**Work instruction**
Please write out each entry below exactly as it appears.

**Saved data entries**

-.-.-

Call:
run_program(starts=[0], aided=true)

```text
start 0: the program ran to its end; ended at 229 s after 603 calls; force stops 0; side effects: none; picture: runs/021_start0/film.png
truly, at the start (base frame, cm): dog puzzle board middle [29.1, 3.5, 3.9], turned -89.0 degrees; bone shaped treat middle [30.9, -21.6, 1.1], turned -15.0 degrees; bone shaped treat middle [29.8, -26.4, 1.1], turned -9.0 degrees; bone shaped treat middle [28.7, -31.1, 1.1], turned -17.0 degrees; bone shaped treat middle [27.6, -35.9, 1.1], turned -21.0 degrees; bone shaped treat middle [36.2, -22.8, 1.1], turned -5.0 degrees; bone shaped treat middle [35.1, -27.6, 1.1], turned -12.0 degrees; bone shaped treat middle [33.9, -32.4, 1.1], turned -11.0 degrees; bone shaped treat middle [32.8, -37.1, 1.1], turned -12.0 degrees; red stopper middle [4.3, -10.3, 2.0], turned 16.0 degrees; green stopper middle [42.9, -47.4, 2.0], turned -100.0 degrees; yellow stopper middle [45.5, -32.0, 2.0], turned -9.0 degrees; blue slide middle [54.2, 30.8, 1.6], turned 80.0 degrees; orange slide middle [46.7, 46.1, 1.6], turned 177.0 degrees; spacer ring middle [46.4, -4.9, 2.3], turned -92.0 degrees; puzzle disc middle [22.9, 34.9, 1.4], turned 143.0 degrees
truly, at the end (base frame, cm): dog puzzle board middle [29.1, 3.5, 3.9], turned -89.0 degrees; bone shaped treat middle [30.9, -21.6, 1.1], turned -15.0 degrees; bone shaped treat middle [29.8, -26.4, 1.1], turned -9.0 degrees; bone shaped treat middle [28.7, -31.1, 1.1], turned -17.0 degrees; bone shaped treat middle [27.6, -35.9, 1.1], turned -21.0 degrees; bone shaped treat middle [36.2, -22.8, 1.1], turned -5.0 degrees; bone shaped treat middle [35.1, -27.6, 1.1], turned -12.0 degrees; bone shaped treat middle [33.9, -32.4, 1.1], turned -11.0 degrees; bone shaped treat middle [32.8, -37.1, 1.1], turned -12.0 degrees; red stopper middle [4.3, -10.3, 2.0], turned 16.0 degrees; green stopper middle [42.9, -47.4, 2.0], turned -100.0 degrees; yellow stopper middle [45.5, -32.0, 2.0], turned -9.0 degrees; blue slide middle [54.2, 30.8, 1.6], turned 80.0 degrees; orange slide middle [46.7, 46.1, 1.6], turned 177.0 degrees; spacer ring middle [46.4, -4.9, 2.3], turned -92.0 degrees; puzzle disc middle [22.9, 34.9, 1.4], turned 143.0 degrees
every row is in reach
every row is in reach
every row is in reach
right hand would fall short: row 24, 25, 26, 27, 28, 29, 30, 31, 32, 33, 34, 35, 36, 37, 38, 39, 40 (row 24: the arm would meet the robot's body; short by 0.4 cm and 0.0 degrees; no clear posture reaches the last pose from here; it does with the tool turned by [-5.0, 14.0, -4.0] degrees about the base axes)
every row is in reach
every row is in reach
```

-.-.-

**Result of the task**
Call:
run_program(starts=[0], aided=true)

```text
start 0: the program ran to its end; ended at 229 s after 603 calls; force stops 0; side effects: none; picture: runs/021_start0/film.png
truly, at the start (base frame, cm): dog puzzle board middle [29.1, 3.5, 3.9], turned -89.0 degrees; bone shaped treat middle [30.9, -21.6, 1.1], turned -15.0 degrees; bone shaped treat middle [29.8, -26.4, 1.1], turned -9.0 degrees; bone shaped treat middle [28.7, -31.1, 1.1], turned -17.0 degrees; bone shaped treat middle [27.6, -35.9, 1.1], turned -21.0 degrees; bone shaped treat middle [36.2, -22.8, 1.1], turned -5.0 degrees; bone shaped treat middle [35.1, -27.6, 1.1], turned -12.0 degrees; bone shaped treat middle [33.9, -32.4, 1.1], turned -11.0 degrees; bone shaped treat middle [32.8, -37.1, 1.1], turned -12.0 degrees; red stopper middle [4.3, -10.3, 2.0], turned 16.0 degrees; green stopper middle [42.9, -47.4, 2.0], turned -100.0 degrees; yellow stopper middle [45.5, -32.0, 2.0], turned -9.0 degrees; blue slide middle [54.2, 30.8, 1.6], turned 80.0 degrees; orange slide middle [46.7, 46.1, 1.6], turned 177.0 degrees; spacer ring middle [46.4, -4.9, 2.3], turned -92.0 degrees; puzzle disc middle [22.9, 34.9, 1.4], turned 143.0 degrees
truly, at the end (base frame, cm): dog puzzle board middle [29.1, 3.5, 3.9], turned -89.0 degrees; bone shaped treat middle [30.9, -21.6, 1.1], turned -15.0 degrees; bone shaped treat middle [29.8, -26.4, 1.1], turned -9.0 degrees; bone shaped treat middle [28.7, -31.1, 1.1], turned -17.0 degrees; bone shaped treat middle [27.6, -35.9, 1.1], turned -21.0 degrees; bone shaped treat middle [36.2, -22.8, 1.1], turned -5.0 degrees; bone shaped treat middle [35.1, -27.6, 1.1], turned -12.0 degrees; bone shaped treat middle [33.9, -32.4, 1.1], turned -11.0 degrees; bone shaped treat middle [32.8, -37.1, 1.1], turned -12.0 degrees; red stopper middle [4.3, -10.3, 2.0], turned 16.0 degrees; green stopper middle [42.9, -47.4, 2.0], turned -100.0 degrees; yellow stopper middle [45.5, -32.0, 2.0], turned -9.0 degrees; blue slide middle [54.2, 30.8, 1.6], turned 80.0 degrees; orange slide middle [46.7, 46.1, 1.6], turned 177.0 degrees; spacer ring middle [46.4, -4.9, 2.3], turned -92.0 degrees; puzzle disc middle [22.9, 34.9, 1.4], turned 143.0 degrees
every row is in reach
every row is in reach
every row is in reach
right hand would fall short: row 24, 25, 26, 27, 28, 29, 30, 31, 32, 33, 34, 35, 36, 37, 38, 39, 40 (row 24: the arm would meet the robot's body; short by 0.4 cm and 0.0 degrees; no clear posture reaches the last pose from here; it does with the tool turned by [-5.0, 14.0, -4.0] degrees about the base axes)
every row is in reach
every row is in reach
```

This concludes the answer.